Dagegen erhoben die Ehmke-Gehilfen dreierlei »ernste Bedenken":
* Die »Beschränkung auf Taten, die vor dem 8. Mai 1945 begangen sind«, schafft »praktisch ein unerwünschtes Sonderrecht für NS-Sachen«.
* Der Passus »in untergeordneter Stellung« schließt nicht »Schreibtischtäter in maßgeblicher Stellung« von der Verjährung aus. Denn »es bleibt unklar, ob es hier auf den Rang, die übertragene oder die angemaßte Funktion ankommt«.
* Der Vorschlag begünstigt auch solche Gehilfen, die »einem Haupttäter in voller Kenntnis der Grausamkeit oder Heimtücke seiner Tat vorsätzlich« geholfen haben, und »das ist rechtlich nicht erträglich«. Ratlos brüteten Kiesinger, CDU-Innenminister Ernst Benda, Birrenbach sowie die Christsozialen Richard Jaeger und Richard Stücklen am Donnerstagmorgen über den Texten von Strauß und Ehmke.
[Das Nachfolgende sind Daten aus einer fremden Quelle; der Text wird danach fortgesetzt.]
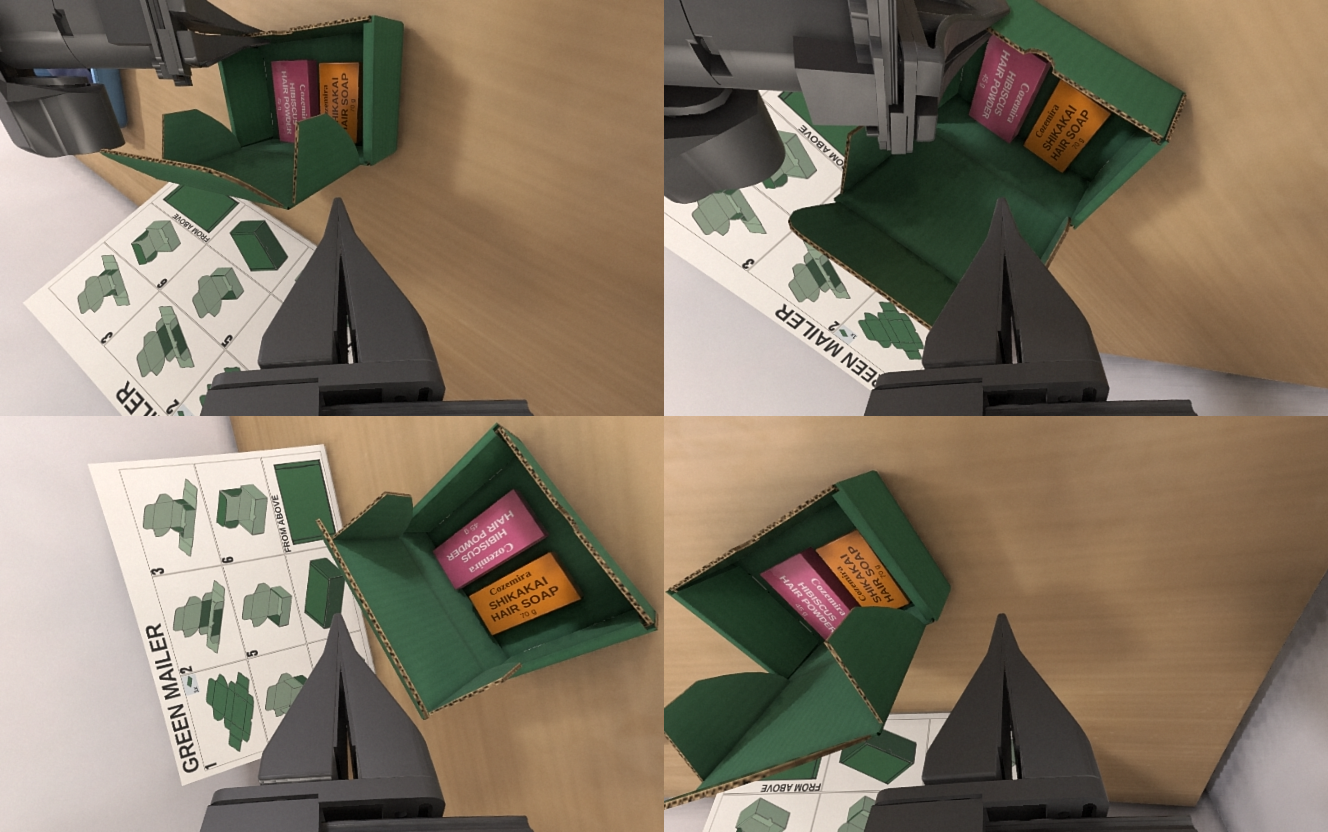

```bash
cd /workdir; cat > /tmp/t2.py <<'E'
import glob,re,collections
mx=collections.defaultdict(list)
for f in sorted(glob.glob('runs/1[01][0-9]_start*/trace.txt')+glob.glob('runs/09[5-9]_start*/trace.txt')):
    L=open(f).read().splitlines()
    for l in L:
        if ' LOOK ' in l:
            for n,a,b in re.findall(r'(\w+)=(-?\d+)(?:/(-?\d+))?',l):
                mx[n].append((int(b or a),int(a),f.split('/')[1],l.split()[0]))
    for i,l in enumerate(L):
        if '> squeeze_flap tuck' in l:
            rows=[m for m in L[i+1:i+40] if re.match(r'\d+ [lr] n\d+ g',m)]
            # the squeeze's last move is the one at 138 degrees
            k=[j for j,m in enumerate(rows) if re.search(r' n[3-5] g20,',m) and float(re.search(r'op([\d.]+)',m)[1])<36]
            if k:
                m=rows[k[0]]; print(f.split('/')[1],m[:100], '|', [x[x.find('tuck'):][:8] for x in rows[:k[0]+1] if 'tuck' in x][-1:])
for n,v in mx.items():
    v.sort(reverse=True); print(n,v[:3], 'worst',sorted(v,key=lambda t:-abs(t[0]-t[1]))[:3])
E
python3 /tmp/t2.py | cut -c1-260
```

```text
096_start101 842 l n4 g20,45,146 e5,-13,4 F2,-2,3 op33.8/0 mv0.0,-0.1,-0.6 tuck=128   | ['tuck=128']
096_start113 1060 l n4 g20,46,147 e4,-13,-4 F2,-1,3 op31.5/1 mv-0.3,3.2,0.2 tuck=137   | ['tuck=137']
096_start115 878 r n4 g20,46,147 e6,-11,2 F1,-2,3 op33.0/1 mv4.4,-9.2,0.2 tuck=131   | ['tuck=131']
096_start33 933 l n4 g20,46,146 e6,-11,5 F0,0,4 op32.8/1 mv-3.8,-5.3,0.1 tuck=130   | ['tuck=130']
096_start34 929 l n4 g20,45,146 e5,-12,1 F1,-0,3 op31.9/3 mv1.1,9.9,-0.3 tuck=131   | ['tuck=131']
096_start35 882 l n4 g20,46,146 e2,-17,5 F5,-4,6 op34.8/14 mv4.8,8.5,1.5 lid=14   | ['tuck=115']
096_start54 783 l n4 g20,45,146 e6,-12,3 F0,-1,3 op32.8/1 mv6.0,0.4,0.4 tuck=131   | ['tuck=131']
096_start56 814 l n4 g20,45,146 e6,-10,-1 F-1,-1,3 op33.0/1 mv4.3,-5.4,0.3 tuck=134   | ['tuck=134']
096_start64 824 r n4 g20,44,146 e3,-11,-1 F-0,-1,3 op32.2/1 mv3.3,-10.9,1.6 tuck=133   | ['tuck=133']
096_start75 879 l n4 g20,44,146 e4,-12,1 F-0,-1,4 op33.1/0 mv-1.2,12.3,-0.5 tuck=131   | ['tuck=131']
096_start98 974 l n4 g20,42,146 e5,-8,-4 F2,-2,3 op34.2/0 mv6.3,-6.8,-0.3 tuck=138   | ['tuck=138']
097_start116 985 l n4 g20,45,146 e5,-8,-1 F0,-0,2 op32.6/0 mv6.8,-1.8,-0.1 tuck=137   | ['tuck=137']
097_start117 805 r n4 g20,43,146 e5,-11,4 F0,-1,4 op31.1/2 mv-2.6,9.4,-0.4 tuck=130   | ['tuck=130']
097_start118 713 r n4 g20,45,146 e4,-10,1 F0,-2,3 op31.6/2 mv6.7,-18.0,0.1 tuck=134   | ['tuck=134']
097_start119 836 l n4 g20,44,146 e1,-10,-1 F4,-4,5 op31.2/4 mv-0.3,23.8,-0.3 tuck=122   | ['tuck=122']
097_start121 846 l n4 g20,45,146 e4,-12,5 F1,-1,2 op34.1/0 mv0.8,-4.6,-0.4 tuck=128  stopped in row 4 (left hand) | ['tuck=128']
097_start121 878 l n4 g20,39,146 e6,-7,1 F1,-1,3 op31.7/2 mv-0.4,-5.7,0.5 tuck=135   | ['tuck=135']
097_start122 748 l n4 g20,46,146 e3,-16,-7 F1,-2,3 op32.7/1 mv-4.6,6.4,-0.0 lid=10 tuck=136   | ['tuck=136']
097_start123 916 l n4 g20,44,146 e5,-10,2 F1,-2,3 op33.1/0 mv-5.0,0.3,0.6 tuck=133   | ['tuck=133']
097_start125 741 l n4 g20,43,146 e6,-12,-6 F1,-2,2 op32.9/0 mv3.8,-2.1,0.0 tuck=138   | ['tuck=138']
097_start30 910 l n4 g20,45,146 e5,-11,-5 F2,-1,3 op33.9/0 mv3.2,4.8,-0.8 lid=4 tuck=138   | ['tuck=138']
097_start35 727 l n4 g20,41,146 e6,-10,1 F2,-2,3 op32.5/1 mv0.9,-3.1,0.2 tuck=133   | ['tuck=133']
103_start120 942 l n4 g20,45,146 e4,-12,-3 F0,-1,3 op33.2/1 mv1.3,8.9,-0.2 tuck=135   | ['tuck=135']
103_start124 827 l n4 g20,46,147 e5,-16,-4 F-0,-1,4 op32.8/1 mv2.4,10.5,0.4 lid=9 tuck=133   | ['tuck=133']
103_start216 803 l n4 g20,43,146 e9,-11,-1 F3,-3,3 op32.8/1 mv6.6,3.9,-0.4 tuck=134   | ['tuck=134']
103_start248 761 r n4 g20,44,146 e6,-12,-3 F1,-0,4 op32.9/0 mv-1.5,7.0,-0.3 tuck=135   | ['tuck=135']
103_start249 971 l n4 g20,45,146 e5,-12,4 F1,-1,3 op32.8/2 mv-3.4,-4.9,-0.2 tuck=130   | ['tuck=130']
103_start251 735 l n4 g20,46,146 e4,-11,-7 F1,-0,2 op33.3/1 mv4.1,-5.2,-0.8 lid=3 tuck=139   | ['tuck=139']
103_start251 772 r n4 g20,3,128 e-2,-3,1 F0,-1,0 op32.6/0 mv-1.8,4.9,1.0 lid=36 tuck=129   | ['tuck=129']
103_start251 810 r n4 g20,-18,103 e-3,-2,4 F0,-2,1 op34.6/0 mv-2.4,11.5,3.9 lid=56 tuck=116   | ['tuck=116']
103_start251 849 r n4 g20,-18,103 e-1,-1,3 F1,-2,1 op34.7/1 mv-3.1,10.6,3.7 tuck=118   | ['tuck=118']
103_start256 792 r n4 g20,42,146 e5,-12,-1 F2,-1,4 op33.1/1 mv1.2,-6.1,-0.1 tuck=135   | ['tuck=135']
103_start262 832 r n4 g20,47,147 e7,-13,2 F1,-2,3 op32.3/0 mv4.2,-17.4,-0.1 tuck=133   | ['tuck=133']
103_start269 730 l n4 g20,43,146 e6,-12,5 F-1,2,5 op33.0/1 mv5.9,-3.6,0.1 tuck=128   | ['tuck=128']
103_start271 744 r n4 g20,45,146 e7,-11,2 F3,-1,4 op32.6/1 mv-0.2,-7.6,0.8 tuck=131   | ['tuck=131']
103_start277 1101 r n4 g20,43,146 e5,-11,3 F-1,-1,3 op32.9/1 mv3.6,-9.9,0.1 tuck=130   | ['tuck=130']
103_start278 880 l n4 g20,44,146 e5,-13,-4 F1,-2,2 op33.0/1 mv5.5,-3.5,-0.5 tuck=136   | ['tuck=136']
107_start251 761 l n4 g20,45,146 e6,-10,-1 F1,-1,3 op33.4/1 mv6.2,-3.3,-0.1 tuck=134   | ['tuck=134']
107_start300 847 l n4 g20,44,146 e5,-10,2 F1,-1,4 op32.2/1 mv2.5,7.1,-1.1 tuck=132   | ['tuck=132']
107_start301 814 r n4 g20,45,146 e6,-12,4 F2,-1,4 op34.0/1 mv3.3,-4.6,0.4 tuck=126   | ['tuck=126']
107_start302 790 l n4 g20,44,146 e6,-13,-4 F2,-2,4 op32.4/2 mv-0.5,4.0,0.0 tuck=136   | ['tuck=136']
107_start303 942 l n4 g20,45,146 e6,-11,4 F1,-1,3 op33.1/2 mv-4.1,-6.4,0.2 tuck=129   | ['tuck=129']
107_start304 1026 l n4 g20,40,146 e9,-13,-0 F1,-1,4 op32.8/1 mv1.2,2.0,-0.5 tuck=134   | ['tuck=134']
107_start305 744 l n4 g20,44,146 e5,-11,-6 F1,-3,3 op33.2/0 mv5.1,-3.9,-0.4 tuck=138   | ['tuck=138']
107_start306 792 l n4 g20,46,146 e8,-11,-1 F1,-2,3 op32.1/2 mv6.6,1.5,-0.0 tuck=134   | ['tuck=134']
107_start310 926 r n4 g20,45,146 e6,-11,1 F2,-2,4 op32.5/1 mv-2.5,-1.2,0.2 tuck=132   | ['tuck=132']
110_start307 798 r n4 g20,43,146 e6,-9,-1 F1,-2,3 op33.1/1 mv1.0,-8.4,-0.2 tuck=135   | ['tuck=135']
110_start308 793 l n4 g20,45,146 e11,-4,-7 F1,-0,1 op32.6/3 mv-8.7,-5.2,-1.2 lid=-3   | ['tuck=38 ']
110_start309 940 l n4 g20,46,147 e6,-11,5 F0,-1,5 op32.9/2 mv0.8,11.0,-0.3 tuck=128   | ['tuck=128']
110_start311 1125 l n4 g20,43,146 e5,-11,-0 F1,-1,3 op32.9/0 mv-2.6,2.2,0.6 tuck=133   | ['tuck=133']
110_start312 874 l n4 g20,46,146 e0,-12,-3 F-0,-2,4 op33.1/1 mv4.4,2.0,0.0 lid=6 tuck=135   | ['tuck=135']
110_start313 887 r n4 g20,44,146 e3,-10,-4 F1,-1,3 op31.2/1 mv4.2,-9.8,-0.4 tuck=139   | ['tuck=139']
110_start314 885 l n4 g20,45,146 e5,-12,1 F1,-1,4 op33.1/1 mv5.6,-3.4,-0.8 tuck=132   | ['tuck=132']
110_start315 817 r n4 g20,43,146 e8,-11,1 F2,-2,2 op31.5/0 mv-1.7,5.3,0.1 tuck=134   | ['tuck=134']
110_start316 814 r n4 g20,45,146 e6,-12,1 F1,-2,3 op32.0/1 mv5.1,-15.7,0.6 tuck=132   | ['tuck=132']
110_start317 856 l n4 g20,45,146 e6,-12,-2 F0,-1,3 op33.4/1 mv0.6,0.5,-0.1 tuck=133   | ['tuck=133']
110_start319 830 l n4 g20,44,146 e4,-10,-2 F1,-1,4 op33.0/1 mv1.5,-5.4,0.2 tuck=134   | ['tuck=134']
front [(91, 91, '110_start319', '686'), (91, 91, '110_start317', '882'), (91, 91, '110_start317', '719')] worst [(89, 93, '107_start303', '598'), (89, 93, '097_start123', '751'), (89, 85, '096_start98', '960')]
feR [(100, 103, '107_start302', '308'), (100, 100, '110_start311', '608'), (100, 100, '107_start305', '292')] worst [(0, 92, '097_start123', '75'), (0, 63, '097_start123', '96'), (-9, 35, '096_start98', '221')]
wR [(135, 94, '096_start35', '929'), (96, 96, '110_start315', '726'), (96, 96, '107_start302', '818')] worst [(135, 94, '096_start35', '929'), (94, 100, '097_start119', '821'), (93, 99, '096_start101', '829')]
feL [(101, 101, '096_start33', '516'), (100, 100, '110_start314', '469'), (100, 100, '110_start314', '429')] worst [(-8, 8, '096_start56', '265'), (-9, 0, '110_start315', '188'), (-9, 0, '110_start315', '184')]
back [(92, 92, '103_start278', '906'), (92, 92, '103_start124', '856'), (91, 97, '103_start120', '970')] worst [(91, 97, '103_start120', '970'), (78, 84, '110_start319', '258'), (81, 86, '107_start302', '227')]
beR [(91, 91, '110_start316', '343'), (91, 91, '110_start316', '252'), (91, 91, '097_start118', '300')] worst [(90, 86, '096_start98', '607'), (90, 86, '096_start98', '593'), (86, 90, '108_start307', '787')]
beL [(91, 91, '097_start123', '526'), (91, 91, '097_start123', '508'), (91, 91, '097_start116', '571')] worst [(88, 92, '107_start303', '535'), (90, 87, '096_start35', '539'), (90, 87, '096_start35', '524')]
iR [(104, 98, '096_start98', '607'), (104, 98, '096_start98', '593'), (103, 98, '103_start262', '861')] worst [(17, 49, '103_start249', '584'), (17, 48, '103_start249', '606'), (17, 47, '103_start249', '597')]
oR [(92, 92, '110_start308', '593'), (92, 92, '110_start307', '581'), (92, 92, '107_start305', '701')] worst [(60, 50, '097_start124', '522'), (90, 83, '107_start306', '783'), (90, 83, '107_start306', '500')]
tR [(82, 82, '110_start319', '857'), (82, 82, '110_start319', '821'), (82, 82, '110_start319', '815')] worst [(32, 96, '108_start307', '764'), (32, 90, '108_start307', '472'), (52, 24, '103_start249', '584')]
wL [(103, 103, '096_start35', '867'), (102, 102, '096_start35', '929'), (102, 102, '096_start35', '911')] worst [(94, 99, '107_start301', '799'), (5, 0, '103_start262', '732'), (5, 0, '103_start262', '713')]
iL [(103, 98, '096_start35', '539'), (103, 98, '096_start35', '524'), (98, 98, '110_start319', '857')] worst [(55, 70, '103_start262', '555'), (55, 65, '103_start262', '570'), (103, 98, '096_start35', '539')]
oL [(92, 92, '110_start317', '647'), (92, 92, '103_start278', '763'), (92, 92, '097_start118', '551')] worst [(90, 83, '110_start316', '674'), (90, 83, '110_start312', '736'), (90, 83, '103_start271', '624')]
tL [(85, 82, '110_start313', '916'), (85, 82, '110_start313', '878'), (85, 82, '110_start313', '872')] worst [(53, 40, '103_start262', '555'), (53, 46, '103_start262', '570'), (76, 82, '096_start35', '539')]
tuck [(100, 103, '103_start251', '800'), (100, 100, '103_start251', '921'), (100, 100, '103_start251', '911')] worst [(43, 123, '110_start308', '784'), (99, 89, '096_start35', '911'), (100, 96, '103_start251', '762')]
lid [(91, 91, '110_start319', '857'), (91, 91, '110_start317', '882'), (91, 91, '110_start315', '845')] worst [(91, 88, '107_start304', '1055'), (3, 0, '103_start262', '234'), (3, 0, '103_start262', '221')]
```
Benda nahm auf sich, was Ehmke vorher rundweg abgelehnt hatte: die »differenzierende Lösung« endlich hiebfest zu präzisieren. Nachmittags um vier Uhr war er fertig. Hinter der Strauß-Formel vom Mordgehilfen« der »einen Befehl ... befolgt hat«, standen nun die Wörter »und auf Weisung« -- damit Beamte nicht vergessen würden.
Aber bald schwante den CDU/CSU-Schnellbrütern im Kanzlerpalais, daß damit zum Beispiel Einsatzgruppenleiter des Sicherheitsdienstes mit Massenmorden auf dem Schuldkonto frei ausgehen könnten. Kiesinger: »Das können wir nicht machen.«
Den SPD-Ministern Herbert Wehner, Georg Leber und Ehmke, die abends um sechs Uhr hinzutraten, gestand der Kanzler: »Wir haben keine Formel gefunden.«
Zwei Stunden später versammelte sich das Kabinett vollzählig zur Endlösung bei Bier und Schnaps. Kiesinger und Bundesratsminister Carlo Schmid kramten ihre Erlebnisse aus brauner Vergangenheit hervor und sprachen immer wieder von der »schrecklichen Verstrickung«.
Ehmke verlor Geduld und Beherrschung. Zweimal bot der Professor seinen Rücktritt an: »Als Justizminister muß ich schließlich auch vor der Rechtswissenschaft und den Universitäten bestehen können.«
Am Freitagmorgen um ein Uhr war es vollbracht. Das Bundeskabinett -- einzige Gegenstimme: CSU-Postminister Werner Dollinger -- kehrte zum Ausgangspunkt der Verjährungsdebatte zurück -- Gustav Heinemann hatte gesiegt.